Julio Rodríguez | envela@nacion.com

En Vela

La saga del almuerzo de 13 funcionarios públicos en un restaurante de Santa Ana, el 11 de noviembre pasado, revelado el 3 de febrero de este año, no ha terminado todavía. Al parecer, la táctica del suspenso está de moda.

Este almuerzo ha pasado por todas las instancias del Estado y por todos los recovecos de los actores en liza: dos informes; reuniones de junta directiva; auditorajes internos; Poder Ejecutivo; Asamblea Legislativa, con sus respectivas interpelaciones; informaciones sin fin, verdades y mentiras, quejumbres, peroratas y hasta la réplica, a contrario sensu , de la sentencia solemne del Chapulín Colorado: “Si ella renuncia, ¿quién podrá defendernos?”. Y la cosa sigue por cuanto la junta directiva del Banhvi aplazó para el próximo miércoles el estudio del segundo informe.

Caigo en la tentación de esta segunda columna sobre la materia para excavar en la mejor lección de este convivio en el restaurante El Ceroti (como leyó un locutor): ¿qué no serían Costa Rica y el Estado costarricense si todo el empeño puesto en práctica en una factura de 667.000 colones hubiera inspirado y movido a gobernantes, diputados, políticos y todo lo demás en una lucha pertinaz contra el despilfarro de los recursos públicos, contra la corrupción, contra el clientelismo político y las malas yerbas que asfixian a una sociedad?

No me refiero a este Gobierno, sino a todos los otros y, en particular, a algunos personajes. Océanos de dinero de los contribuyentes se han evaporado por malos proyectos, por chambonería estatal o política, por ajustes y reajustes, por falta de planeamiento, de control y de sanción; por compadrazgo, por temor a ejercer la autoridad, por contaminación ideológica, por privilegios y fueros especiales, y por otras desventuras…
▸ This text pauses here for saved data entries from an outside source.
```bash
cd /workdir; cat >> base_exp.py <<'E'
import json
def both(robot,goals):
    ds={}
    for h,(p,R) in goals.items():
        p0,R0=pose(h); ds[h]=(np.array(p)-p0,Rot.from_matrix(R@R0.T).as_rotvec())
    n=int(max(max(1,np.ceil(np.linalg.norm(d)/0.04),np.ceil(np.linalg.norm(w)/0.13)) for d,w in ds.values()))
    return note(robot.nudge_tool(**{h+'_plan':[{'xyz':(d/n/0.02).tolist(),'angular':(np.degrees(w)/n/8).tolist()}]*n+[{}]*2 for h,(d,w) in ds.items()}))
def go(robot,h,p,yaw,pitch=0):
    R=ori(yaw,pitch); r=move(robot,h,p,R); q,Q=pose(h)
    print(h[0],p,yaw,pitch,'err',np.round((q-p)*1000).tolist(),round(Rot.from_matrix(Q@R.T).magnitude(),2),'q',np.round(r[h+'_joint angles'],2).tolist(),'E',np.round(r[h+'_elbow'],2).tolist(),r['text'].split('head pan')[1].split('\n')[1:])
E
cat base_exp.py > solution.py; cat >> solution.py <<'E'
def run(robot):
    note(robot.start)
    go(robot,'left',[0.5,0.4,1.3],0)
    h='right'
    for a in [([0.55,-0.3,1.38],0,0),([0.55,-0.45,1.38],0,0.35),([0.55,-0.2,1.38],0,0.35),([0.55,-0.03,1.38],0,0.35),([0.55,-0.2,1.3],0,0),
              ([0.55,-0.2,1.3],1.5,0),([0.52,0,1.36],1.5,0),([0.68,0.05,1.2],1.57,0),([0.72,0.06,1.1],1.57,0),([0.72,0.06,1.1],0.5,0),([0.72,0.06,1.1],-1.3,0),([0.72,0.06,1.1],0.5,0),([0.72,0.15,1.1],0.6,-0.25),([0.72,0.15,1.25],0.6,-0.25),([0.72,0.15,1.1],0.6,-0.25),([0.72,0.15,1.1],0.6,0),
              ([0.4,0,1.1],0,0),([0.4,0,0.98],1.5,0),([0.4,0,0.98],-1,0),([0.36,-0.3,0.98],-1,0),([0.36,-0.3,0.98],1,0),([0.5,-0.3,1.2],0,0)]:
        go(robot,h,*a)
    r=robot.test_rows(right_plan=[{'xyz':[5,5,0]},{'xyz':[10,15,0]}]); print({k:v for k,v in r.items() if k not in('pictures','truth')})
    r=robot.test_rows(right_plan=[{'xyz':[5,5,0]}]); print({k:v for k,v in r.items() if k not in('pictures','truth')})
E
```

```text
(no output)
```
El tico explota y arde en ira ante cuatro pecados en la función pública: aumento de salarios, consumo de licor, uso de vehículos oficiales y viajes al exterior; es decir, de todo aquello que está a la altura de sus recónditos anhelos y, quizá, de la envidia. Todo lo demás, sobre todo si sobrepasa los ocho ceros, le es, al parecer, indiferente. Aún más, a no pocos delincuentes de la cosa pública se les rinde pleitesía. Pasan a la galería de la gente inteligente, de los VIP, de los vivillos…

Llama la atención que, en este largo túnel que nos espera, todo el esfuerzo gira alrededor de la economía, a la que se le exige una elevada cuota de ética, como si fuese una persona, con olvido de que la moralidad comienza con la libertad, nuestro bien más preciado, “la clave del enigma humano”.